The decisions are uniform that even where land is in the possession of a lessee, upon an unauthorized severance of [172 U.S. 206, 231] growing timber, the title and right of possession to the severed timber is at once vested in the owner of the land, or, as it is sometimes expressed, the owner of the inheritance; and the latter may resort to the appropriate remedies against one who unlawfully removes the severed timber from the land (Liford's Case, 11 Coke, 46b, 48a; Ward v. Andrews. 2 Chit. 636, 4 Kent, Comm. 120; U. S. v. Cook, 19 Wall. 591, 594; Burnett v. Thompson, 51 N. C. 210, 213; Mathers v. Trinity Church, 3 Serg. & R. 515, and cases cited; Moores v. Wait, 3 Wend. 104, 108; Gordon v. Harper, 7 Term R. 13; 1 Chit. Pl. [16th Ed.] 217, *168; 1 Washb. Real Prop. [5th Ed.] 498, note T, * 314); and the same principle applies to whatever is part of the inheritance, and is wrongfully severed and removed from the land (Farrant v. Thompson, 5 Barn. & Ald. 826, 828).
To summarize, therefore: The state of Michigan was not the beneficial owner of the land from which the timber in question was severed, but held the legal title merely as a trustee, though, by virtue of being vested with the legal estate, the state was entitled to enforce, for the benefit of the real owner, such remedies as the latter might have resorted to had he held the legal title. But if the owner, the United States, is not permitted to maintain the present action, it loses property which it had a clear right to receive, and the wrongdoer goes unpunished. These circumstances present all the elements which justify resort to the fiction of law by which a person who, in equity and good conscience, was the real owner at the time of an unlawful conversion, is to be regarded, as against the wrongdoer, to have had the legal title and possession, by relation, in him at the time of such conversion, and therefore as having had such a title and possession as, when his disability to assert his rights no longer exists, will entitle him to maintain an action of trover.

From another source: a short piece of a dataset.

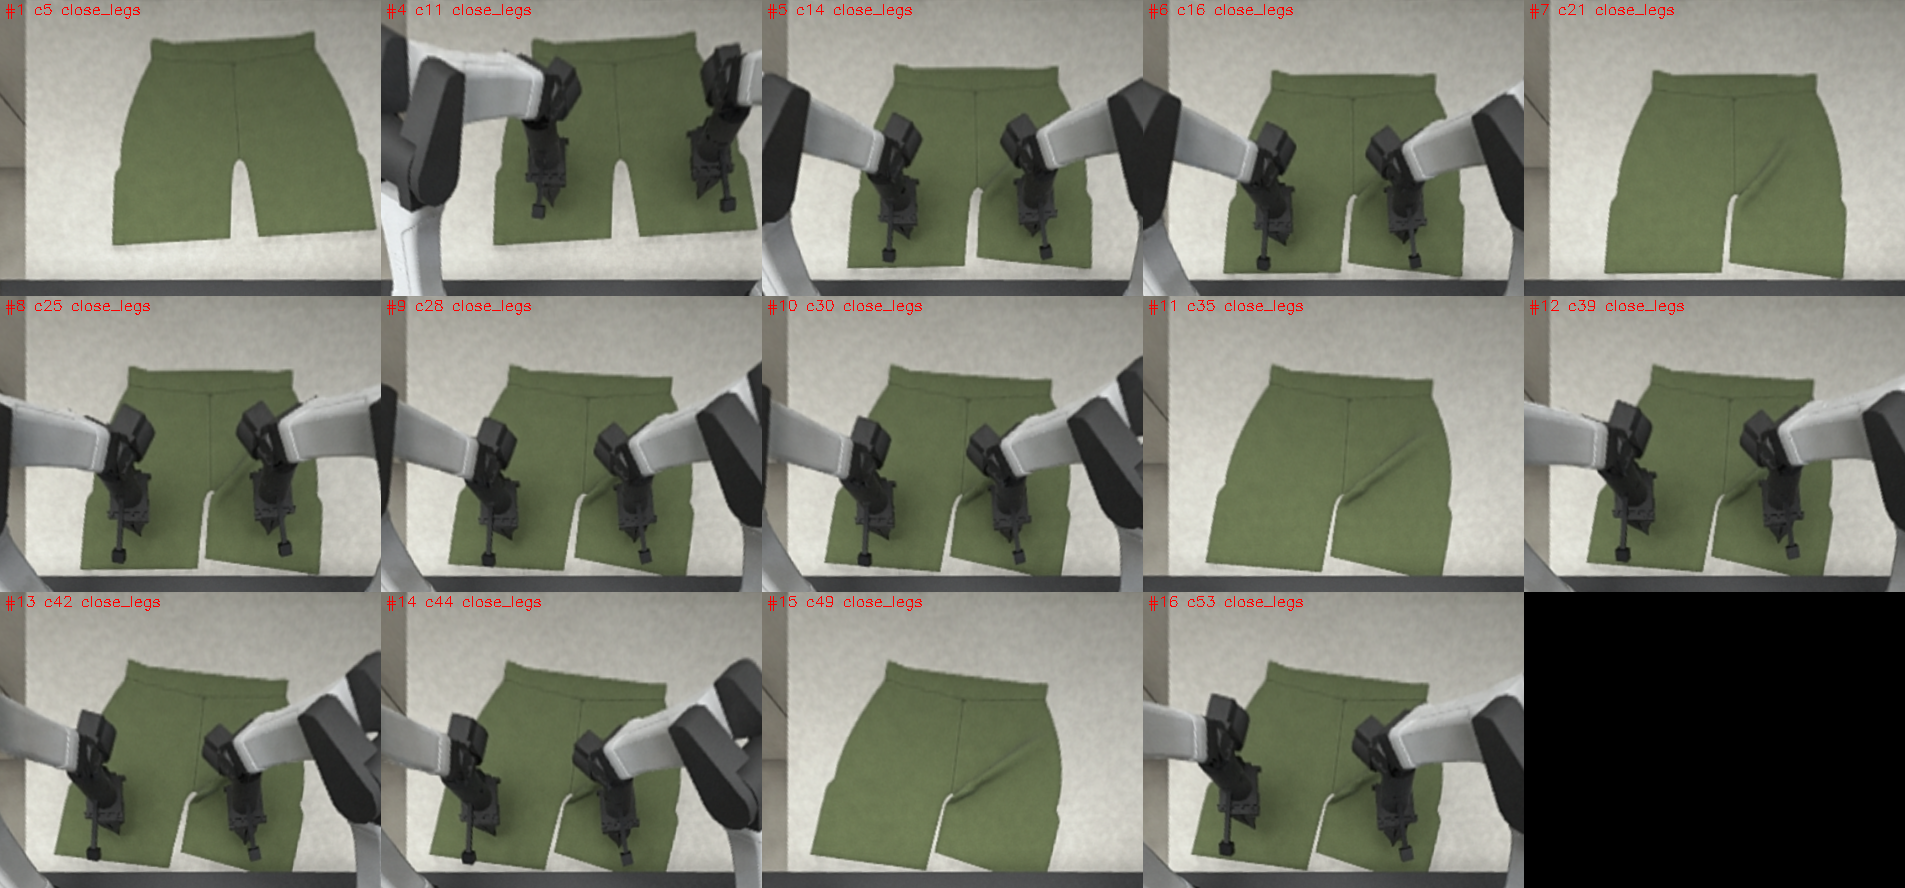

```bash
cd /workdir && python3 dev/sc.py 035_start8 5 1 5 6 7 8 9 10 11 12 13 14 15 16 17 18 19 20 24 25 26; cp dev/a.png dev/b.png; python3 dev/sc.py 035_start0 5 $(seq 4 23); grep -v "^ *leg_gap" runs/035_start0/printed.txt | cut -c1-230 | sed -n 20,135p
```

Indeed, it seems to me that, in reason, it is impossible to deny the right of the true owner to recover the timber, without involving the mind in irreconcilable propositions, and, in addition, making use of a complete non sequitur, that is to say-First, that there was no trust, and yet that rights existed [172 U.S. 206, 232] which could only arise by reason of a trust; and, second, that the trustee alone could sue during the existence of the trust; therefore, on the termination of the trust, the same doctrine applies. Reduced to its last analysis, the doctrine now announced is, I submit, really this: That the United States could not recover while the trust existed, because the trustee must assert the right, and that it likewise could not recover after the termination of the trust, and hence could not recover at all. The result in effect concedes the existence of a right of property, but holds that it cannot be protected because the law affords no remedy. The maxim, 'Ubi jus, ibi remedium,' lies at the very foundation of all systems of law; and because, as has been stated at the outset, I cannot believe that the common law departs from it, I refrain from giving my assent to the conclusions of the court, and express my reasons for dissenting therefrom.